METHODS: KDR-tk fragment was subcloned into corresponding restriction sites of vector with directional cloning method using pAdeasy system to construct recombinant adenoviral plasmid containing KDR promoter-controlled HSV-tk gene (AdKDR-tk). After packaged and amplified in 293 cells, the virus was used to infect KDR-expressed human umbilical venous endothelial cells (HUVECs) and KDR-unexpressed liver cancer cell line HepG2. After administration of ganciclovir (GCV), proliferation of gene-transfected HUVECs and HepG2 cells was evaluated by MTT assay.

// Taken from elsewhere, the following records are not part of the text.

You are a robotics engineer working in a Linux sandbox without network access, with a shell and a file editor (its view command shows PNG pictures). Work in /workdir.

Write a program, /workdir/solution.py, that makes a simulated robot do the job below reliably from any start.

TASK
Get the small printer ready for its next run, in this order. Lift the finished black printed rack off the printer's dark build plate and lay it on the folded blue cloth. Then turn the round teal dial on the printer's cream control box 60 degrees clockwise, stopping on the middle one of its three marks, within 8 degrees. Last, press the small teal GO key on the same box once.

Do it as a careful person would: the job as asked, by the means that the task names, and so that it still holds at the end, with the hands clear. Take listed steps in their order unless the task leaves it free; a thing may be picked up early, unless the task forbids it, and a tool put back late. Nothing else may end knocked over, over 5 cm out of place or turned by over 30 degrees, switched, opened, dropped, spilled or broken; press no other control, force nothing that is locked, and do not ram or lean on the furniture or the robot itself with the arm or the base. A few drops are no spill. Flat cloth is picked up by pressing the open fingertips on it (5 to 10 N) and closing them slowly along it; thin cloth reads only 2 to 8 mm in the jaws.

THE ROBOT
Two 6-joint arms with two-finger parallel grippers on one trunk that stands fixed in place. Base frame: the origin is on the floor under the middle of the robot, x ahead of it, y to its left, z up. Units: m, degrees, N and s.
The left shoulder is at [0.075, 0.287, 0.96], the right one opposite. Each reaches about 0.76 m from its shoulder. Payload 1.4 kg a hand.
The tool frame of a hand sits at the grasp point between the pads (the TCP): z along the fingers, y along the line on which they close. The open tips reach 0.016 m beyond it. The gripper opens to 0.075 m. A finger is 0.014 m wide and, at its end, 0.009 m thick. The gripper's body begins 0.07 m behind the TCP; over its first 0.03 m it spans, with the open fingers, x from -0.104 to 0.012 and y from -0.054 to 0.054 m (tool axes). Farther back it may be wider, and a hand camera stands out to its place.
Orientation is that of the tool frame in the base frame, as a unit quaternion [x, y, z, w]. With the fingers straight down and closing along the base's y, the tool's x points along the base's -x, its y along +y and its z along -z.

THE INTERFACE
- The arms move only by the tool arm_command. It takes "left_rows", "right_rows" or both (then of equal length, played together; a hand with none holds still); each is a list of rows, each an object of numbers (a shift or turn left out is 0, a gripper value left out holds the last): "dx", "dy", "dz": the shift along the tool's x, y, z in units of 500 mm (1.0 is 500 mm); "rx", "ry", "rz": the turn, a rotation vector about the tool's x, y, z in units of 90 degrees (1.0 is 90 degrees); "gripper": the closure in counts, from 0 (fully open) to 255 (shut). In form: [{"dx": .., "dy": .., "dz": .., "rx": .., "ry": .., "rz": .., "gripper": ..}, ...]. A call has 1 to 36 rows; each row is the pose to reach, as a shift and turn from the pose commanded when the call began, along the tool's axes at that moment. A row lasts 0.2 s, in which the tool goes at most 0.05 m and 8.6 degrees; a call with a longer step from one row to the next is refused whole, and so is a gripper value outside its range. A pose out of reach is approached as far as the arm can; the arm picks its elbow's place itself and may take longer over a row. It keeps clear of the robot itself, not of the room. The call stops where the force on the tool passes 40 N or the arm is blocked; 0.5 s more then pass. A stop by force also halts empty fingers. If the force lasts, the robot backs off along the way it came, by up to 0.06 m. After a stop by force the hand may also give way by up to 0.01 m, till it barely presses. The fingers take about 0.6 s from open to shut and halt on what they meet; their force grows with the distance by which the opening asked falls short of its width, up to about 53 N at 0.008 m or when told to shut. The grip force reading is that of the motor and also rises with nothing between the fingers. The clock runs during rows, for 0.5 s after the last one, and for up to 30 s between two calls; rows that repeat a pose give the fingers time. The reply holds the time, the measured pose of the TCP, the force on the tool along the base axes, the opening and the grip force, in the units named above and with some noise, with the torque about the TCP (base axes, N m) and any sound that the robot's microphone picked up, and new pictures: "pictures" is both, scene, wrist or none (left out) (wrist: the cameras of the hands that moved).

RESULTS: According to the results of restriction digestion, reverse transcription-polymerase chain reaction (RT-PCR) and PCR, the length, position and orientation of inserted genes were correct. The titer of the recombinant adenovirus was 1 x 10 (10) pfu/ml. Under infection index of 100, with the concentration of GCV increased from 0 to 50 microg/ml, the survival rates of AdKDR-tk-transfected HUVECs and HepG2 cells decreased from 100% to (28.94+/-5.67)% and (75.45+/-2.91)%, respectively (P<0.01).

CONCLUSION: Adenovirus-mediated transfection of KDR promoter-HSV-tk gene could direct endothelial specific gene expression.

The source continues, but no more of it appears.